There was no agreement and the national rail strike in the United Kingdom will continue: it is the largest and most disruptive in 30 years

The Railway, Maritime and Transport Union accused the government of “ruining” Wednesday’s talks (REUTERS / John Sibley) (JOHN SIBLEY /)

Great Britain will face the second of three national rail strikes on Thursday after what new negotiations between the union and the employers ended in deadlock.

The Railway, Shipping and Transport Union accused the government of “ruining” Wednesday’s talks and said it the 24-hour strike by 40,000 cleaners, signalmen, maintenance workers and station staff would go ahead as planned. The union action this week is Britain’s biggest and most disruptive rail strike in 30 years.

Railway infrastructure company Network Rail said it was “disappointed that RMT has again chosen to walk away from negotiations. We remain available for chats, day or night.”
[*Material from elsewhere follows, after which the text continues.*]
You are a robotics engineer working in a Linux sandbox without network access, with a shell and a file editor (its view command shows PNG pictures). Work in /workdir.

The union staged a one-day strike on Tuesday that brought the UK rail network to a halt, with only a fifth of passenger services in operation. Another strike is planned for Saturday.

The dispute centers on wages, working conditions and job security, as British railway companies aim to cut costs and staff after two years in which government emergency funds kept them afloat.

The strike pits the union against 13 private train operating companies and the government-owned National Rail. While Britain’s Conservative government insists it is not involved in the dispute, the union says it plays a major role in the heavily regulated industry.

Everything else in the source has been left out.